Para dokter memperingatkan hal ini bisa memicu gangguan otak bahkan mengganggu kondisi mental yang bisa berubah drastis. Studi di Inggris terkait dengan COVID-19 Symptoms App menunjukkan beberapa gejala COVID-19 tak biasa.
Data mereka menunjukkan pasien COVID-19 banyak yang mengalami delirium dan kebingungan akut. Dokter mengingatkan gejala COVID-19 ini bahkan bisa dialami pasien COVID-19 yang sebelumnya mengeluhkan gejala ringan.
Sebuah penelitian yang diterbitkan di US National Library of Medicine National Institutes of Health, komplikasi delirium pada pasien COVID-19 tengah diselidiki. Catatan studi mereka menunjukkan beberapa pasien COVID-19 menunjukkan gejala pada sistem saraf pusat.
"COVID-19 sebagian besar adalah penyakit pernapasan. Namun, beberapa kasus menunjukkan fitur lain termasuk gejala sistem saraf pusat," ujar studi dikutip dari Express UK.
"Pada orang dewasa yang lebih tua, COVID-19 mungkin muncul dengan gejala atipikal, termasuk delirium dan komplikasinya," kata para peneliti.
Siapa yang paling berisiko terkena gejala COVID-19 yang memicu gangguan pada otak?
"Orang tua berada pada risiko terbesar dari COVID-19 dan jika terinfeksi, mereka mungkin mengalami delirium," jelas studi tersebut.
Tanda-tanda pasien COVID-19 mengalami delirium
- Sering berkeringat
- Perubahan akut pada kondisi mental dan perilaku
- Mengalami kebingungan parah dan berkurangnya kesadaran pada lingkungan sekitar
Kaitan pasien COVID-19 dengan delirium
"Tepat pada awal pandemi, kami melihat bahwa pasien dengan virus Corona datang dengan mengalami kebingungan parah dan berkurangnya kesadaran terhadap lingkungan sekitar," jelas Dr Claire Steves, konsultan ahli geriatri.

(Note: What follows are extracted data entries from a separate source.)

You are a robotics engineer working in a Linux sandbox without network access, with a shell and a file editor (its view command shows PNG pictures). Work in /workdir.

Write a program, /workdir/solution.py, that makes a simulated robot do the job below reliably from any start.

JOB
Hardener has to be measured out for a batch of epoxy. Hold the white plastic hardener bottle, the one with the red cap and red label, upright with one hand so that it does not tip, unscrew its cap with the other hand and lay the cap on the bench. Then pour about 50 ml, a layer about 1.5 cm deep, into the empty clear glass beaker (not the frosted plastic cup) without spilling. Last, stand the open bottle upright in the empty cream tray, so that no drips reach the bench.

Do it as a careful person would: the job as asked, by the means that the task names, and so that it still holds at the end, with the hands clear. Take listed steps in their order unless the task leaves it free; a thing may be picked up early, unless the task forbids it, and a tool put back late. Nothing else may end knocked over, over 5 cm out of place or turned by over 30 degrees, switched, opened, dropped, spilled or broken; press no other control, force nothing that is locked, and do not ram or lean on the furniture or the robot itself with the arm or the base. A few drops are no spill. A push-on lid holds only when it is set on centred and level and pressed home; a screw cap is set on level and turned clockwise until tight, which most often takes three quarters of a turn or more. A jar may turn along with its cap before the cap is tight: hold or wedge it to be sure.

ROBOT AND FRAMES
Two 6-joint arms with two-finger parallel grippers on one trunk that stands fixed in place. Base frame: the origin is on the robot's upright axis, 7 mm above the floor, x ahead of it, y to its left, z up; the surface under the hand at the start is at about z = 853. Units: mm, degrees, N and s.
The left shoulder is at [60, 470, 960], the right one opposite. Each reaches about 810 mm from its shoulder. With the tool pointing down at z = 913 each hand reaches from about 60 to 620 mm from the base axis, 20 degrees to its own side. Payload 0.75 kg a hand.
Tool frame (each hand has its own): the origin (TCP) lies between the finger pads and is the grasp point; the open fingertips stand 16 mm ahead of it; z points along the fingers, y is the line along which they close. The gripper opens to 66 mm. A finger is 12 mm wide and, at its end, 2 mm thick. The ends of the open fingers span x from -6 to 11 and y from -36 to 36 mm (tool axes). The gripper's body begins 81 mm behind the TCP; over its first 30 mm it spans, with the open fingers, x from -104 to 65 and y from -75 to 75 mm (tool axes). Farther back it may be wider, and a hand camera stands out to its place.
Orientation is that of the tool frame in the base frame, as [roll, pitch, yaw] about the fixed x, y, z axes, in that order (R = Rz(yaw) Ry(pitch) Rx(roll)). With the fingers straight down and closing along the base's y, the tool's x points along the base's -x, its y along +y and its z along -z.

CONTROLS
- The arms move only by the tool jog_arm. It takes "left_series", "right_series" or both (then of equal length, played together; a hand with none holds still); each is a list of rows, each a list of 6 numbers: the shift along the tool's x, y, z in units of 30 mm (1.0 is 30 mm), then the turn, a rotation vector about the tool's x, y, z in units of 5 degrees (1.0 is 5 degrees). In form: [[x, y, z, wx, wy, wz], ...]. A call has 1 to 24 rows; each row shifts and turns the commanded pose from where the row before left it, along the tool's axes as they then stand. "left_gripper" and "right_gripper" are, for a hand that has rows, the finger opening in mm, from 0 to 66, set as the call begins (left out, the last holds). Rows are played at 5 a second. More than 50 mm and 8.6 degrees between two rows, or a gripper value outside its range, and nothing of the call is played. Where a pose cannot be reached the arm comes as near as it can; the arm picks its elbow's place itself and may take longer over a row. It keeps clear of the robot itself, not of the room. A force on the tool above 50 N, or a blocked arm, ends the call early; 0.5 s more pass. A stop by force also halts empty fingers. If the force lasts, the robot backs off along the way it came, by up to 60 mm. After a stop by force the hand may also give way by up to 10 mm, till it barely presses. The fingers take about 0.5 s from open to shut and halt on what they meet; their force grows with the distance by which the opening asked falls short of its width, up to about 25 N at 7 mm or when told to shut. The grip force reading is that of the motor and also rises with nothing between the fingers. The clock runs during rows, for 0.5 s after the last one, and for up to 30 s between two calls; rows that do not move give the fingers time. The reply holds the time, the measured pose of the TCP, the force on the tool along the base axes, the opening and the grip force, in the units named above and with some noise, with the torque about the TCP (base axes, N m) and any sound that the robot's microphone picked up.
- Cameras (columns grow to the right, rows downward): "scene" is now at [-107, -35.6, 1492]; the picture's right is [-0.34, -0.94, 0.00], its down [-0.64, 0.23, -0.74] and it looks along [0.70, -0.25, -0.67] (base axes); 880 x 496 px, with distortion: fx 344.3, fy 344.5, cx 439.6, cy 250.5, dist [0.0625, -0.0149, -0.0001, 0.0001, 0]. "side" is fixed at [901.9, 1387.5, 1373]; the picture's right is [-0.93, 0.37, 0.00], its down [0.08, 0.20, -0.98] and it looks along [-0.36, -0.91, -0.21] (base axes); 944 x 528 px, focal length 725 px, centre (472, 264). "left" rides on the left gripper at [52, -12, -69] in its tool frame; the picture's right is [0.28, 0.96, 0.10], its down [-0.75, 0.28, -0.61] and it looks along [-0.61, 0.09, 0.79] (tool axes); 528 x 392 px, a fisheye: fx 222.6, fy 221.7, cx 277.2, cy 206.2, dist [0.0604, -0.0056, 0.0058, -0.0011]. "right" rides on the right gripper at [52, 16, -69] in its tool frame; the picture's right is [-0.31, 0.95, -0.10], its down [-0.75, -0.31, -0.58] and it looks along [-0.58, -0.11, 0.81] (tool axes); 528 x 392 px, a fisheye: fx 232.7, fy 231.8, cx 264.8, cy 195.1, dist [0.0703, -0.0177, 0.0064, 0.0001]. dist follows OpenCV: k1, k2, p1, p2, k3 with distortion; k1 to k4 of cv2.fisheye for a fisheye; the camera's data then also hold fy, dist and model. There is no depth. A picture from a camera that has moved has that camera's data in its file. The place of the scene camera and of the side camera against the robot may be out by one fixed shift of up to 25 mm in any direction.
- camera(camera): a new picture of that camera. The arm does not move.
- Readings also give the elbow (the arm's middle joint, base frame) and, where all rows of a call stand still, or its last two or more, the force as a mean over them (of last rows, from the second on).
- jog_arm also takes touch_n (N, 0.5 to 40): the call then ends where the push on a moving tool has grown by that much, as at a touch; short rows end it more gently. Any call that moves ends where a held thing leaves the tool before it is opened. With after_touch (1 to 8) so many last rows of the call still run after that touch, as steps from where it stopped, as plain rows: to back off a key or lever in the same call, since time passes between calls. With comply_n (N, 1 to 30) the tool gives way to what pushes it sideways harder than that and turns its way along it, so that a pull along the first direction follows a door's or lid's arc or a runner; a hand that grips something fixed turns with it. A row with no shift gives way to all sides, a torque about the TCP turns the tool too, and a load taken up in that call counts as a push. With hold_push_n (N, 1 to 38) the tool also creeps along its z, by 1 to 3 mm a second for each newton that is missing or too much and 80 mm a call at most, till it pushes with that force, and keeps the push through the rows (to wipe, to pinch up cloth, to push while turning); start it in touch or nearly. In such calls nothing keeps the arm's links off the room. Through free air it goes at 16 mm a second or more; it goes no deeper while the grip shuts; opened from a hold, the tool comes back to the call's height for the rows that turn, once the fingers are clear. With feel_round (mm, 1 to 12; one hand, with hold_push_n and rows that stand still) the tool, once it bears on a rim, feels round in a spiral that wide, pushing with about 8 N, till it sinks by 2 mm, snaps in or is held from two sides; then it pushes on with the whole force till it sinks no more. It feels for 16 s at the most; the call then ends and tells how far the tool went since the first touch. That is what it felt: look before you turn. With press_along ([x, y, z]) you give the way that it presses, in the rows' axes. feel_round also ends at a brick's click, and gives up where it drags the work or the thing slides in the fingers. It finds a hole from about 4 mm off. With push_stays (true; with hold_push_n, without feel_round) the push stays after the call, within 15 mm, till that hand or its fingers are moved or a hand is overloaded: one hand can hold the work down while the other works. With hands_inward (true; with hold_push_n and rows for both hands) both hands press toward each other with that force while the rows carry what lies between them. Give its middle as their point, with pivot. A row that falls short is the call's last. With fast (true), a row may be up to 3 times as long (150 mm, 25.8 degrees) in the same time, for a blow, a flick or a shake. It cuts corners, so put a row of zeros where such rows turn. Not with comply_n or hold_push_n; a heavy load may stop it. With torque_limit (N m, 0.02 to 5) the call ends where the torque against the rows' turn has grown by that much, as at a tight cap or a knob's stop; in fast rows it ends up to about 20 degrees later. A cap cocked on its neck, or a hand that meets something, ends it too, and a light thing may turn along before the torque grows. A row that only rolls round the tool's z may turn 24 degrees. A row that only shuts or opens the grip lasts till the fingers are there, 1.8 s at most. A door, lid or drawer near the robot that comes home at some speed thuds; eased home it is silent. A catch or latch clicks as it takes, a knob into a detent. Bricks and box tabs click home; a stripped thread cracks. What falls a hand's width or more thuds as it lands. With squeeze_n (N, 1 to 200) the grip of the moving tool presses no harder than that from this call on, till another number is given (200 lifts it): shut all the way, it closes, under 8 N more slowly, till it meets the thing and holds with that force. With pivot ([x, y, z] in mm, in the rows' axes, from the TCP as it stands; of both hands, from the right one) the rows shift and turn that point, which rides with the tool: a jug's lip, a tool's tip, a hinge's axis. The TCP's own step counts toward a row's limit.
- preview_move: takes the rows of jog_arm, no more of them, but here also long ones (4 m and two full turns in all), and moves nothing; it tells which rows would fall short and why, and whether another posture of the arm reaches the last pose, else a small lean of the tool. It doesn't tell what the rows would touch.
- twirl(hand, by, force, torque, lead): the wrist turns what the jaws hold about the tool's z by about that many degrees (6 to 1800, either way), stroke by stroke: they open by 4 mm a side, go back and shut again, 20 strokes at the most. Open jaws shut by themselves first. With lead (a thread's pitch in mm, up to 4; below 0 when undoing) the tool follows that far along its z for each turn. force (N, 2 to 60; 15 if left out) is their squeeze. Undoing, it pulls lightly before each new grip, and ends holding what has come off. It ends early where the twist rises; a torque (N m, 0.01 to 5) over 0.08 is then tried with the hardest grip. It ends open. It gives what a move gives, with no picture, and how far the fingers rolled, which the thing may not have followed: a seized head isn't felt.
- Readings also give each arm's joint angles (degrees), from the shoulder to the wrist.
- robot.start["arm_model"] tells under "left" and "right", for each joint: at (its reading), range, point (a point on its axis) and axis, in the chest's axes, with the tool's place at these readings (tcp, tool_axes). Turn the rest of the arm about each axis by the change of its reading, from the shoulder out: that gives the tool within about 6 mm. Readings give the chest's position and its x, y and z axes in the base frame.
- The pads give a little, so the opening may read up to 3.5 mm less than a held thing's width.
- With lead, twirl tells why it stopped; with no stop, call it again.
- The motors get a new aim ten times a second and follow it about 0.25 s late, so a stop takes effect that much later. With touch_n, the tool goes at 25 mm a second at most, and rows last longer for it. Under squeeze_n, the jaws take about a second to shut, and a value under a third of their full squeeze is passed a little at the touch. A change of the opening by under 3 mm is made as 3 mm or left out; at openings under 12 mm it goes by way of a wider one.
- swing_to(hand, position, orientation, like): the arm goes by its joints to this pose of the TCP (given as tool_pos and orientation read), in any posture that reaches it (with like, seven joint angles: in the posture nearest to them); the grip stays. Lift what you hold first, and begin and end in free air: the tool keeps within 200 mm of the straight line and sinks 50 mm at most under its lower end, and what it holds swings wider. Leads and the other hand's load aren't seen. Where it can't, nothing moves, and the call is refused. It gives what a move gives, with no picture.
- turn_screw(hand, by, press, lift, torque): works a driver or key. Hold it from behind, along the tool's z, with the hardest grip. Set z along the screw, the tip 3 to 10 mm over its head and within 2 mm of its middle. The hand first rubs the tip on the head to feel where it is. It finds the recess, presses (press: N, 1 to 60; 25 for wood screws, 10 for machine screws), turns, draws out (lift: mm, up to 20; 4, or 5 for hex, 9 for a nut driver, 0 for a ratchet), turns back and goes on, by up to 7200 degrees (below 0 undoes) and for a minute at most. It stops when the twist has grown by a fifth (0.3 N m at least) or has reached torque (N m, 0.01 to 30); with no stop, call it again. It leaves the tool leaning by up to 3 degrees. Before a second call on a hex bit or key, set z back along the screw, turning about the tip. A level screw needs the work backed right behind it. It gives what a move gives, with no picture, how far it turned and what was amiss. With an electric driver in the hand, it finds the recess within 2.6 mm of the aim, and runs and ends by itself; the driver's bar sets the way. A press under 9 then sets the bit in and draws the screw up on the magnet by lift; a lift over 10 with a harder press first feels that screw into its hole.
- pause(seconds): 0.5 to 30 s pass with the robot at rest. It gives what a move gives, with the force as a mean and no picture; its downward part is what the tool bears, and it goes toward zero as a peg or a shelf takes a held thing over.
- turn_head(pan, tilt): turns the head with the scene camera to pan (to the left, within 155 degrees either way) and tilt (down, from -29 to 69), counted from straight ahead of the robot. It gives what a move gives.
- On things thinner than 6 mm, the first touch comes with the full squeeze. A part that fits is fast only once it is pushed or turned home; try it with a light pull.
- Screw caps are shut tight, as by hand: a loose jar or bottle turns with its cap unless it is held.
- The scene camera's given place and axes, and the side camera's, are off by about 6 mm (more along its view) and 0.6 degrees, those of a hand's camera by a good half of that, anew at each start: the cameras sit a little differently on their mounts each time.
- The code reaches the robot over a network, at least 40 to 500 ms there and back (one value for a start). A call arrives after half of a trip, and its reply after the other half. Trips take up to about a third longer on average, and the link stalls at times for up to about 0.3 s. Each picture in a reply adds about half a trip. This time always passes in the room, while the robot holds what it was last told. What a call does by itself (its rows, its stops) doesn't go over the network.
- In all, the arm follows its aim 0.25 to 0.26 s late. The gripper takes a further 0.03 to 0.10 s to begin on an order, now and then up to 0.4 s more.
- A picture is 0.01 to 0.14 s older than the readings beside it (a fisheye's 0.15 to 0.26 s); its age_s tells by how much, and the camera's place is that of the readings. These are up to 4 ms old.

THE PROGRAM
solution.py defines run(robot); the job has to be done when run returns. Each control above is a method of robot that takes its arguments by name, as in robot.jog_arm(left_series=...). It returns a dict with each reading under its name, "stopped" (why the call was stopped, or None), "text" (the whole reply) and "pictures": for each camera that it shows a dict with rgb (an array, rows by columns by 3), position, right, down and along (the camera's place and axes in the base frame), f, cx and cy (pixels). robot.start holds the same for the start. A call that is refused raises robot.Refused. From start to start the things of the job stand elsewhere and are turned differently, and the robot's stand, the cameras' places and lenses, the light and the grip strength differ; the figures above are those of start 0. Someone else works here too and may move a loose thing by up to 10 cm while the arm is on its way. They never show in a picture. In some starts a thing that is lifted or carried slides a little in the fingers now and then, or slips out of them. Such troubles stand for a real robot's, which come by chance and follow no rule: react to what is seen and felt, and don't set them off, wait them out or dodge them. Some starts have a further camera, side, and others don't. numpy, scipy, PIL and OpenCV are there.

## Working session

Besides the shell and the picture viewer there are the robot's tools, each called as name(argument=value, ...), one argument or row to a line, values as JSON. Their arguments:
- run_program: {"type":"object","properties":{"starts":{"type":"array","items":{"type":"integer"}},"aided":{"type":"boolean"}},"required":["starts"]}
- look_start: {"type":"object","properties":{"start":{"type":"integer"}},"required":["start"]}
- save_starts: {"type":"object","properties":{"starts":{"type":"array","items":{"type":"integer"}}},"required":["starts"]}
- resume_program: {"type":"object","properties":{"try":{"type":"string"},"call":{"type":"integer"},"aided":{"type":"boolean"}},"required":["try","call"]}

"Pertanyaan besarnya adalah apakah orang dengan virus corona mengembangkan delirium karena virus tersebut memiliki efek yang sangat besar pada tubuh dan sistem kekebalan, seperti yang mungkin kita lihat pada infeksi lain, atau adakah sesuatu yang lebih spesifik dengan virus corona dan otak?" lanjutnya.
Dr Steve menduga virus SARS-CoV-2, yang menyebabkan COVID-19, dapat memasuki sel saraf di otak, mengganggunya dan menyebabkan gejala delirium.